Definition of regions in Wu classification. A photograph (image A) and freehand schematic diagram (image B) in the posterior view of the proximal tibia and fibula are indicated. Point E is the highest point of the intercondylar eminence in the tibial plateau. Point F is the outermost point of the cortical surface in the lateral tibial plateau. Point G is the highest point of the fibular head, and point H is outermost lateral point of the fibular head. Region I is the area between points E and F, consisting completely of the tibial intercondylar eminence.

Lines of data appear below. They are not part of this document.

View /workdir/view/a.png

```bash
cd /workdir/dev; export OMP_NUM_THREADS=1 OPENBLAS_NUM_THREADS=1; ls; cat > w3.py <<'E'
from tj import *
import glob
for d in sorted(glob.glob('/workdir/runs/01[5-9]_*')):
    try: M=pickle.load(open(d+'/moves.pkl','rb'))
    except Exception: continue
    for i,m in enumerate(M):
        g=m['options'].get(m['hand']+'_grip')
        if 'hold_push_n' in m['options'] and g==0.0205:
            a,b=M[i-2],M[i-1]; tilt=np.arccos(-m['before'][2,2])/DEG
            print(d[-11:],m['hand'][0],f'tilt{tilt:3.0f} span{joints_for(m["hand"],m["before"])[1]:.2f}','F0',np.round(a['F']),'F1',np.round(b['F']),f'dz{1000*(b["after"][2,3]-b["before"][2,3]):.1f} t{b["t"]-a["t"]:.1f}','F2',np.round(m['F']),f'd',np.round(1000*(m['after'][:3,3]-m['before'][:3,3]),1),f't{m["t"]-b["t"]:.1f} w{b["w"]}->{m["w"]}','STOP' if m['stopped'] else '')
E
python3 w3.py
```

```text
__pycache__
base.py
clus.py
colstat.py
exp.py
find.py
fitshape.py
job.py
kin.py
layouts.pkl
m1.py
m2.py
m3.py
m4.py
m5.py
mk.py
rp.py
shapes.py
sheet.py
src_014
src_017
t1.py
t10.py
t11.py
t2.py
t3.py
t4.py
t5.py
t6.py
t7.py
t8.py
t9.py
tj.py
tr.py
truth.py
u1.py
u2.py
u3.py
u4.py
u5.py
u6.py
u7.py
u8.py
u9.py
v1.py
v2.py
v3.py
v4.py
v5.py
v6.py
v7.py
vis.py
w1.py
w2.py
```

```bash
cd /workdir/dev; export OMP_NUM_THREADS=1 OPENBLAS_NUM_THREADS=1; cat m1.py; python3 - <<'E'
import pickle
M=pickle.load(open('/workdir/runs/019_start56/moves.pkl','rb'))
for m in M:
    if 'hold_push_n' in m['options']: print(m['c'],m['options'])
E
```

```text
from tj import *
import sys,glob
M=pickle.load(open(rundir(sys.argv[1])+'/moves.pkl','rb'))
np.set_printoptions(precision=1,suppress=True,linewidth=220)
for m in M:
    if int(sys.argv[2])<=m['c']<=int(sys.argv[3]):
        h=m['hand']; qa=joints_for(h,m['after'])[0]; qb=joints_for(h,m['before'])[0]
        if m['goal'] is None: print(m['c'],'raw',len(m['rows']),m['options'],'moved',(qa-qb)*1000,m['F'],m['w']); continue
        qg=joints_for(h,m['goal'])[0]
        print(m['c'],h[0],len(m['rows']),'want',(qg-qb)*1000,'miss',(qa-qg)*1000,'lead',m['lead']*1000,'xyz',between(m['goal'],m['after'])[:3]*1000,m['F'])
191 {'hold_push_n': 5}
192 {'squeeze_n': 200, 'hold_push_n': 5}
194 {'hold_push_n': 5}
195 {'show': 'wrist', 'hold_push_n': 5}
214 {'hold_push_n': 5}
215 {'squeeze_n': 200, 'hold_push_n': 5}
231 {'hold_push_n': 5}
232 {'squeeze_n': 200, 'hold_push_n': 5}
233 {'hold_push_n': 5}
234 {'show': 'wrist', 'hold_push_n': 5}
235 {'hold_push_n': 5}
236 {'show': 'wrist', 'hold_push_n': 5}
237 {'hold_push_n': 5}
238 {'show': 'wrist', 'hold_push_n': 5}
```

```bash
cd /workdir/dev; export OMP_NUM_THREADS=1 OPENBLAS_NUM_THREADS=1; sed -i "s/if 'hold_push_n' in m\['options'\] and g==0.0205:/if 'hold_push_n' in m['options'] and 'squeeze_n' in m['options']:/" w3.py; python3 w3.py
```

Region II is the area between points F and G. Region III is the area between points G and H. Region IV is the area below point H. The determination of the region is based on the lowest point of the fracture.

Fig. 4

Definition of segments in Wu classification. A lateral X‐ray of the knee image (image A) and freehand schematic diagram (image B) in the sagittal plane of the proximal tibia and fibula are indicated. A straight line (IJ) is drawn along the posterior cortical margin of the tibia. When this line is extended superiorly, its intersection with the cortical surface of the tibial plateau is point K. Point L is the anterior point of the tibial tubercle. Line LM is parallel to line IK. Point N is the posterior point of the proximal fibula. Line NP is parallel to lines IK and LM. Segment 1 is the area between lines LM and IK, and segment 2 is the area between lines IK and NP. The determination of the segment is based on the posterior point of the fracture line. The measure method freehand schematic diagram in distance between lines LM and IK and distance between lines LM and NP (image C).

Fig. 5

Wu Classification of a complex proximal tibia and fibula fracture. A 41‐year‐old female patient sustained fractures of the left tibial plateau and proximal fibula due to a traffic accident in February 2019. There is type II of Schatzker classification from X‐ray imaging (A, B), lateral and poster columns of Luo classification from CT (C). According to the Wu classification, based on results of CT (C, D, E, F), and 3D reconstruction (G, H, I), the fracture was located in the lateral and posterolateral columns, region IV, and segment 2.

Fig. 6

Measure method freehand schematic diagram in vertical length of the point E and point F, point E and point G, point E and point H on the coronal plane projection. In the posterior view of the proximal tibia and fibula, point E1 is the projection point of point E on the coronal plane, point F1 is the projection point of point F on the coronal plane, point G1 is the projection point of point G on the coronal plane, and point H1 is the projection point of point H on the coronal plane. The vertical length of point E and point F, point E and point G, point E and point H on the coronal plane projection (cm) was to measure the distance between point E1 and point F1, point E1 and point G1, point E1 and point H1.

Fig. 7

Wu Classification of isolated avulsion fracture of the PCL. A 40‐year‐old female patient sustained fractures of the right isolated avulsion fracture of the PCL due to fall from bicycle in September 2018. It cannot be classified using the Schatzker classification from X‐ray imaging (A, B), poster column of Luo classification from CT (C). According to the Wu classification, based on results of CT (C, D, E) and 3D reconstruction (F, G, H), the fracture was located in the posterolateral and posteromedial columns in region II, segment 2.

Fig. 8

Wu Classification of isolated proximal fibular fracture. A 65‐year‐old male patient sustained fractures of the left isolated proximal fibular fracture due to a traffic accident in January 2013. It cannot be classified using the Schatzker classification from X‐ray imaging (A, B), and Luo classification from CT (C). According to the Wu classification, based on results of CT (C, D, E) and 3D reconstruction (F, G, H), the fracture was located in posterolateral column in region IV, segment 2.